Ok, but let's say they is a toy train and it splits into two tracks and put the rat at the lever.

[–] Allonzee@lemmy.world 27 points 1 week ago* (last edited 1 week ago) (2 children)

The owners use their captured public education and for profit media to turn us on one another and make us monsters.

They tell us avarice/greed, a well known character deficit and social blight for thousands of years is instead virtuous rational self-interest.

They force us to compete against one another rather than cooperate with one another as the basis of our economy, when an economy is meant to be a lowly tool of society for the explicit use of maximizing the efficient, equitable distribution of goods and services for the benefit of the citizens of the society. Our tail wags the dog. We are slaves to economic growth/metastasis we as a society do not benefit from.

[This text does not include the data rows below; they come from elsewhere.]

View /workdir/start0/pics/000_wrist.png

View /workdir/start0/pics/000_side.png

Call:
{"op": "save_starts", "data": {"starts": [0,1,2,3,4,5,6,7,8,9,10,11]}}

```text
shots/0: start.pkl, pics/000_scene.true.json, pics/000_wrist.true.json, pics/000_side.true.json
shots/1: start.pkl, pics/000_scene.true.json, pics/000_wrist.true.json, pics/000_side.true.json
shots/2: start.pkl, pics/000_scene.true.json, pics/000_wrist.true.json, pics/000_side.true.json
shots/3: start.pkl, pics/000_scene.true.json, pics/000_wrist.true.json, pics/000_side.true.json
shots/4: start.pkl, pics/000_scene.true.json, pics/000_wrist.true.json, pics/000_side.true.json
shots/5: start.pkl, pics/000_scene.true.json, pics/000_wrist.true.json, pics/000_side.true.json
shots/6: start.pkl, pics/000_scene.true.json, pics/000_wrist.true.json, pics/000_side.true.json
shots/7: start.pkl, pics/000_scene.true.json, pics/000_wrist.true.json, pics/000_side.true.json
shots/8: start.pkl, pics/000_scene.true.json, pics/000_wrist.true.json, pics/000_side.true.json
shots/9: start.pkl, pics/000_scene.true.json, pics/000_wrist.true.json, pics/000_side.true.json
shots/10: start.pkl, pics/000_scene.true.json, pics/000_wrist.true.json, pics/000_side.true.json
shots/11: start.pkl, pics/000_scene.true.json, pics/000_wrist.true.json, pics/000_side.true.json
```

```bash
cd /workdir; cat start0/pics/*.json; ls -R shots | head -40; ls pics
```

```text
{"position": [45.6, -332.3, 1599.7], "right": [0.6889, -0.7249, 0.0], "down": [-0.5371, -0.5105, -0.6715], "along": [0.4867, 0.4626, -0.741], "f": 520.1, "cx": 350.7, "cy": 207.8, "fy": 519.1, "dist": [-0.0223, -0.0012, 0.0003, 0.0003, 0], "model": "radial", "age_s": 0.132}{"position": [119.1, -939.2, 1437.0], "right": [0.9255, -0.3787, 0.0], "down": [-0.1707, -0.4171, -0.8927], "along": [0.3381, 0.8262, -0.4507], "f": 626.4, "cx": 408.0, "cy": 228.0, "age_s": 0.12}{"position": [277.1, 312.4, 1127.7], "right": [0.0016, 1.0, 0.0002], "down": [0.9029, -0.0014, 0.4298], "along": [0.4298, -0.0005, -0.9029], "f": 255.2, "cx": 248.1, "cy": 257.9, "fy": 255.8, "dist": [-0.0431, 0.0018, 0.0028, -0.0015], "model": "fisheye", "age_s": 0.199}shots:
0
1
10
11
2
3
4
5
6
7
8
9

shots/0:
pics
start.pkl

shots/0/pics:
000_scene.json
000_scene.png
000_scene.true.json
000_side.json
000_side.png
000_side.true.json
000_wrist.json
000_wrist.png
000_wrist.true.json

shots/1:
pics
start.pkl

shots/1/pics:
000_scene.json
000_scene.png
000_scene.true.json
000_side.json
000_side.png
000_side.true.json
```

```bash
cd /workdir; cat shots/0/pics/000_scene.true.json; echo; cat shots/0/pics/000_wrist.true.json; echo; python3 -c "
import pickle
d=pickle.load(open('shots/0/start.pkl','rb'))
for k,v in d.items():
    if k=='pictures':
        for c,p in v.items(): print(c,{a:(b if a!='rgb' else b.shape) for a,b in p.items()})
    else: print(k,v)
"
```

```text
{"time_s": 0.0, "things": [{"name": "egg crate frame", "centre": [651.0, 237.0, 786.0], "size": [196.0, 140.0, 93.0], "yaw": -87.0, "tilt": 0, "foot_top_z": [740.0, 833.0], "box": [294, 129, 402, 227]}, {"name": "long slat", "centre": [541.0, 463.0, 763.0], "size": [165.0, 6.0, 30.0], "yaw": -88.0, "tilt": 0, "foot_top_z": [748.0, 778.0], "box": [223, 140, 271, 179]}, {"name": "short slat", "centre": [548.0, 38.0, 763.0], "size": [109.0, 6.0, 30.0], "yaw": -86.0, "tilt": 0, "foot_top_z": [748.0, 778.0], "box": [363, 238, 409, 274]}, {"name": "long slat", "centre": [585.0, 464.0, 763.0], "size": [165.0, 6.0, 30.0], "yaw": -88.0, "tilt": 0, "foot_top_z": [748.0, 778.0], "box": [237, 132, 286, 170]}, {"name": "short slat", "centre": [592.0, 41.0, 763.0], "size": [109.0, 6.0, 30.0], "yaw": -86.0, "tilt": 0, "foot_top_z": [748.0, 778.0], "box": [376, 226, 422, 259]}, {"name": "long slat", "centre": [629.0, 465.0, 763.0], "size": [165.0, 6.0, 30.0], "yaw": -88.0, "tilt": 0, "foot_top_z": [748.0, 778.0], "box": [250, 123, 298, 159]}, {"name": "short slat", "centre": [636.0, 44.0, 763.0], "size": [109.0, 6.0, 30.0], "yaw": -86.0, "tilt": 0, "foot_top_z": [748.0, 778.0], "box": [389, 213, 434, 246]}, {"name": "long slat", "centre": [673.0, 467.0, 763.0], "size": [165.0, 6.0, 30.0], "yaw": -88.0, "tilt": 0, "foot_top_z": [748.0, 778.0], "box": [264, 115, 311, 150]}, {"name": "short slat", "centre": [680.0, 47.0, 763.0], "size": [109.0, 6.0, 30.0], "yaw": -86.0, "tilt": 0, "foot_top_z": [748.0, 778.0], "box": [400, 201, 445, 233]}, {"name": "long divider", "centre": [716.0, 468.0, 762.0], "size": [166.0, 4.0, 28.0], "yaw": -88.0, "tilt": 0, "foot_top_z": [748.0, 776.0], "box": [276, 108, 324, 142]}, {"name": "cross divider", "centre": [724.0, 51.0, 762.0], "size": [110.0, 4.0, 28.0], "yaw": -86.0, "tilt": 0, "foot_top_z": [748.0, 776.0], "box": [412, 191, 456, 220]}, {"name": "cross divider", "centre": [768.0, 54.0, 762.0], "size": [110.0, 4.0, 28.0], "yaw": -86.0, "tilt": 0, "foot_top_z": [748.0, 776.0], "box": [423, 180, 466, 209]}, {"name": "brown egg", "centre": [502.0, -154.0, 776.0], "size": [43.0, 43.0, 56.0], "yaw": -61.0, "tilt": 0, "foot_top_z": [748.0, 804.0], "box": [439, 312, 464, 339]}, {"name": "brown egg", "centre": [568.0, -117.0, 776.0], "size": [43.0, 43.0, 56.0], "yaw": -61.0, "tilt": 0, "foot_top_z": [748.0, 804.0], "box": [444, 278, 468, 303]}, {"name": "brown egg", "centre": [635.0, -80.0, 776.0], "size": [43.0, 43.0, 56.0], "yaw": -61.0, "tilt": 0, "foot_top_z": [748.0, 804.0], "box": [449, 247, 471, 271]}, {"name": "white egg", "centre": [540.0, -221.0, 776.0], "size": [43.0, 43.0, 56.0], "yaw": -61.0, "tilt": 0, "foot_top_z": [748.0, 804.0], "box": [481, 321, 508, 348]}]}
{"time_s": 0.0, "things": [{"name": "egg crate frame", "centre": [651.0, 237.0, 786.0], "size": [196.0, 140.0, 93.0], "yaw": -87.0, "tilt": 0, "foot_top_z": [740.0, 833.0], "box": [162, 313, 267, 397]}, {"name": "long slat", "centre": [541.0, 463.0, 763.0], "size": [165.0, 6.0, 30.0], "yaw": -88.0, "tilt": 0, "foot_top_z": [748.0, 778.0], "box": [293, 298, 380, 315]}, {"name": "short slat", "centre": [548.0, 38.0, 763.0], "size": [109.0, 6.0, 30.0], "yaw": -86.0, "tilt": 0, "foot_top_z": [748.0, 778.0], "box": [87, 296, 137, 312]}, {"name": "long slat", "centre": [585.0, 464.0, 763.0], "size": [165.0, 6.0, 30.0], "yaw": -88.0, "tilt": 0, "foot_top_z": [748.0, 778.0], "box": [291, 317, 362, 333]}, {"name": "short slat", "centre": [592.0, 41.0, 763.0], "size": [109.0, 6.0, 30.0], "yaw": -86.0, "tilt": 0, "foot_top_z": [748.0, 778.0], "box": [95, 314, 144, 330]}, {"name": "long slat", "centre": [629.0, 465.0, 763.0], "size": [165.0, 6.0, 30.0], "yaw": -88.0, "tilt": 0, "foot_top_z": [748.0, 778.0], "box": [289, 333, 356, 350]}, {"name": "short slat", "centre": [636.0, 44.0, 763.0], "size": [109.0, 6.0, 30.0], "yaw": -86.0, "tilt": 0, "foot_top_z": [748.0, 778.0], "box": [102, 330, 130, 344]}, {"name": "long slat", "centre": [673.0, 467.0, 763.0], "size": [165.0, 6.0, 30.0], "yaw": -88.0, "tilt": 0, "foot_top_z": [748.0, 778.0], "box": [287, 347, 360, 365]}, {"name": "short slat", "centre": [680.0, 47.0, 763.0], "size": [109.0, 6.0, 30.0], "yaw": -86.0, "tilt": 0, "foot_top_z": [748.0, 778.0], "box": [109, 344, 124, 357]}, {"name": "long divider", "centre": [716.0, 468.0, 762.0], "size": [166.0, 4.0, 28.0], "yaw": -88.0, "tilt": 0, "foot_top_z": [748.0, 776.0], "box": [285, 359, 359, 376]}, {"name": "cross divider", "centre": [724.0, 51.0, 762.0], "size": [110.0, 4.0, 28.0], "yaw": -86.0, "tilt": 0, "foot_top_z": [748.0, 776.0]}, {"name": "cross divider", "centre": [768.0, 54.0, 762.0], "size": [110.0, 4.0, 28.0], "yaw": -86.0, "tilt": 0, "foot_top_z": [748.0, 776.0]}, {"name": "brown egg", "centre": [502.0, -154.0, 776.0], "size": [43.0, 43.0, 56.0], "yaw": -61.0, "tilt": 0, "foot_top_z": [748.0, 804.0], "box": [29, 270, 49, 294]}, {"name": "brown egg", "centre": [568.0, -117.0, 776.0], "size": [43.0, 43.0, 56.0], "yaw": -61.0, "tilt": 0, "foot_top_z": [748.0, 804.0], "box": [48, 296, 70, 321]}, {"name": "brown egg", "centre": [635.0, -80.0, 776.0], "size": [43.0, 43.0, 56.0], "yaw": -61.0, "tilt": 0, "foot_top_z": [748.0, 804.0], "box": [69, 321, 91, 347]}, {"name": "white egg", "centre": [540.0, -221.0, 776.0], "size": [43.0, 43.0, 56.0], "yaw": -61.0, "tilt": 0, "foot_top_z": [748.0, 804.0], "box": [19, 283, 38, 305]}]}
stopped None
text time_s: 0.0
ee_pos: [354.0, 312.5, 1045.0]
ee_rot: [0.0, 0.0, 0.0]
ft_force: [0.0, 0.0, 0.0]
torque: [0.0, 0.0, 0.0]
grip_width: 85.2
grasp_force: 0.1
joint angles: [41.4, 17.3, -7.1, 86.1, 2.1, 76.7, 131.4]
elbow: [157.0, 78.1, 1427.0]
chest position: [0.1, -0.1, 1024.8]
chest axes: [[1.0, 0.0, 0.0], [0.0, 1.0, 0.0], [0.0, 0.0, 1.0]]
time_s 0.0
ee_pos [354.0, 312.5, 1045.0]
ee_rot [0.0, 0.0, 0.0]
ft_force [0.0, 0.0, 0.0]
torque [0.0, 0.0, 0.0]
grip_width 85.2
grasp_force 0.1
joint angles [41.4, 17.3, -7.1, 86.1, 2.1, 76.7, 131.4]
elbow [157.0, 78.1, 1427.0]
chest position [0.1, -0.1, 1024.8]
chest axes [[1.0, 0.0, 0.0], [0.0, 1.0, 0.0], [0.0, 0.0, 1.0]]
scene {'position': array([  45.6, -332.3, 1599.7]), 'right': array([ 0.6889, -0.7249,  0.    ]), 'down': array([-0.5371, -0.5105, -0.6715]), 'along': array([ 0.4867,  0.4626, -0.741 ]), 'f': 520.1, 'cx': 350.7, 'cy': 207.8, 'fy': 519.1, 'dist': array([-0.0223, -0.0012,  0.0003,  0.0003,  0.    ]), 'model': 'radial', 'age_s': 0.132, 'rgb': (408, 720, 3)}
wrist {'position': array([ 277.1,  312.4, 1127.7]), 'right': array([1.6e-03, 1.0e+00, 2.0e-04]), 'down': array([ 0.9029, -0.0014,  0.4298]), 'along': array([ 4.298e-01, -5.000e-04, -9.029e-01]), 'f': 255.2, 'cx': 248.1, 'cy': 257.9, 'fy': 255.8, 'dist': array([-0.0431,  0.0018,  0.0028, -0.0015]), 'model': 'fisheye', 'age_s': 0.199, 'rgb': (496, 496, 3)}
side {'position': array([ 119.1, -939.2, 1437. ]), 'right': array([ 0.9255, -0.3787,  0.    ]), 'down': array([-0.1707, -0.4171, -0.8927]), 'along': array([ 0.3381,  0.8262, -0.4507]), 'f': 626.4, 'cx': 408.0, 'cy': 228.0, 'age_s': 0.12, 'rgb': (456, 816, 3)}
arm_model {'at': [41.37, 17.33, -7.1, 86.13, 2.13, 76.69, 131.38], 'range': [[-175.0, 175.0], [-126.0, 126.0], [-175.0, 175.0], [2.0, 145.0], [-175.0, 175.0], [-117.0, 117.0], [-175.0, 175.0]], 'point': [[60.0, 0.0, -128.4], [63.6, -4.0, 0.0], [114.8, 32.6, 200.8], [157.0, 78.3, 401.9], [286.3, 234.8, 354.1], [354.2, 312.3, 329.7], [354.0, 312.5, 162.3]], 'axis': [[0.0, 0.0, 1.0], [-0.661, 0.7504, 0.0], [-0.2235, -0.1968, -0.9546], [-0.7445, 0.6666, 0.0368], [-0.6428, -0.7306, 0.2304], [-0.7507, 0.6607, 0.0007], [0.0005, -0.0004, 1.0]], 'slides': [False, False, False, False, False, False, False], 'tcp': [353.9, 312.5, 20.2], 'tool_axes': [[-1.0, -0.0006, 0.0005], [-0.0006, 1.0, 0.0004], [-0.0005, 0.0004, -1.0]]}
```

The problem is that the sociopaths, mentally ill people literally incapable of empathy, something most humans have a strong need to exercise, that are among us quickly game society using their mental deficit as an advantage to take more than they need and manipulate others into elevating them, then manipulate those below them into fighting one another perpetually to stay on top.

Humans are social creatures. We've been conditioned to act as monsters, condemning our fellow humans literally dying in our streets of exposure and capital defense force brutality as "lowering our property values."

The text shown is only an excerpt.